Piano is a complex instrument, which humans learn to play after many years of practice. This paper investigates the complex dynamics of the embodied interactions between a human and piano, in order to gain insights into the nature of humans’ physical dexterity and adaptability. In this context, the dynamic interactions become particularly crucial for delicate expressions, often present in advanced music pieces, which is the main focus of this paper. This paper hypothesises that the relationship between motor control for key-pressing and the generated sound is a manifold problem, with high-degrees of non-linearity in nature. We employ a minimalistic experimental platform based on a robotic arm equipped with a single elastic finger in order to systematically investigate the motor control and resulting outcome of piano sounds. The robot was programmed to run 3125 key-presses on a physical digital piano with varied control parameters. The obtained data was applied to a Gaussian Process (GP) inference modelling method, to train a network in terms of 10 playing styles, corresponding to different expressions generated by a Musical Instrument Digital Interface (MIDI). By analysing the robot control parameters and the output sounds, the relationship was confirmed to be highly nonlinear, especially when the rich expressions (such as a broad range of sound dynamics) were necessary. Furthermore this relationship was difficult and time consuming to learn with linear regression models, compared to the developed GP-based approach. The performance of the robot controller was also compared to that of an experienced human player. The analysis shows that the robot is able to generate sounds closer to humans’ in some expressions, but requires additional investigations for others.

1 Introduction

Since the dawn of robotics there has been an interest in making machines perform artistic and creative tasks in a human-like manner [1]. Music instrument playing, in particular, is an important challenge, because the skills necessary to play music from physical instruments are often beyond state-of-the-art robotics technologies, while the attempt to mimic musicians would give us insights into the artistic nature of humans [2].

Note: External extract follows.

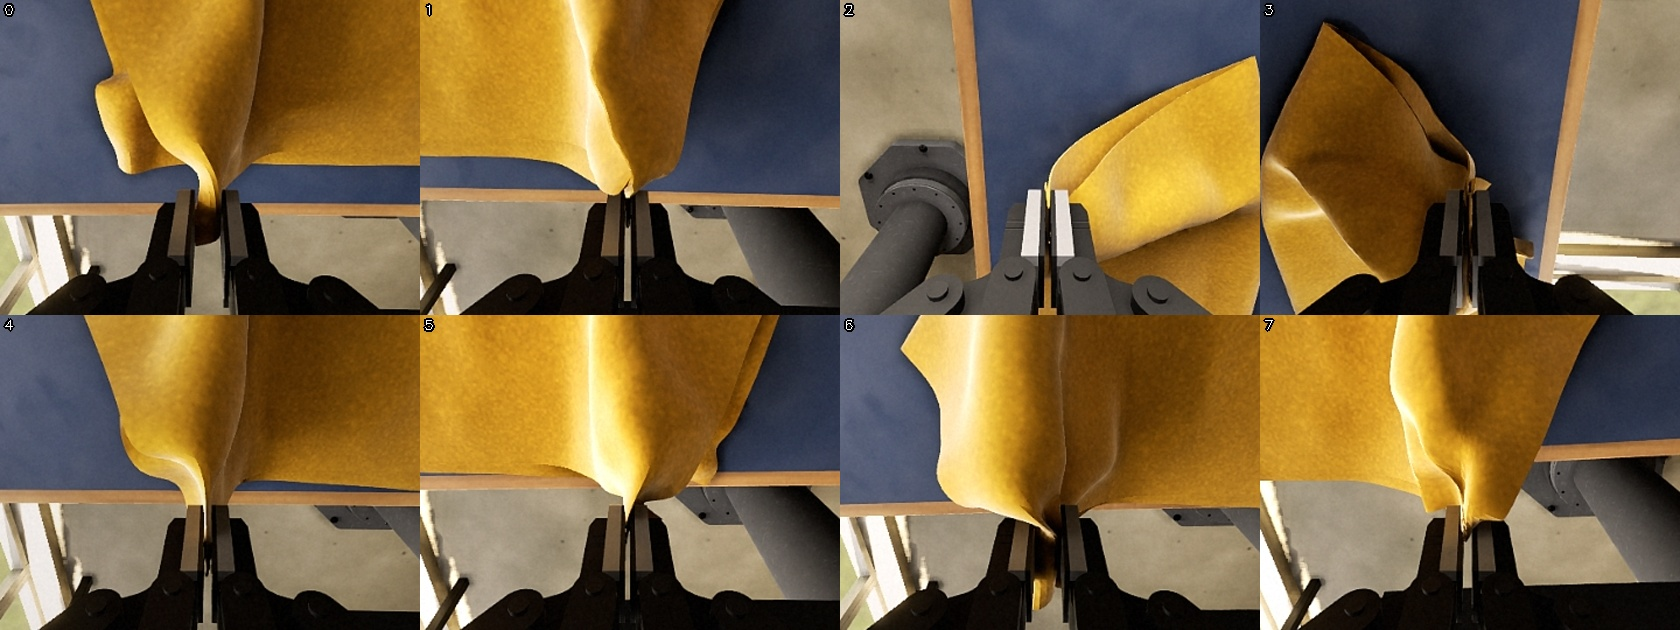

Piano, among others, is a complex instrument with rich and complex acoustics, which is difficult to master even for humans after many years of training. The production of rich expressive sounds requires appropriate key-press trajectories with a suitable mechanical apparatus. A key-press event, as performed through a finger by a human musician, can therefore not be seen from the point of view of the finger, or the instrument, in isolation. Rather the action of the finger and the instrument is coupled, where the dynamics of the piano are linked to the bio-mechanics and neuromuscular dynamics of the pianist, and their coupling produces rich and complex acoustic energy radiating from the soundboard [3, 4].

Previous attempts to reproduce piano playing by robots mainly focused on two aspects: the mechanical actuation of the fingers and the algorithms for finger motion planning across keys. A large variety of actuation mechanisms was proposed by using DC motors [5], servomotors [6, 7], pneumatic cylinders [8, 9], and tubular solenoids [10]. These actuation mechanisms were then integrated to various control and planning architectures, such as hard-coded motion paths [6], optimal path planning algorithms [5, 7, 10, 11], and more advanced algorithms including collision avoidance [5, 11].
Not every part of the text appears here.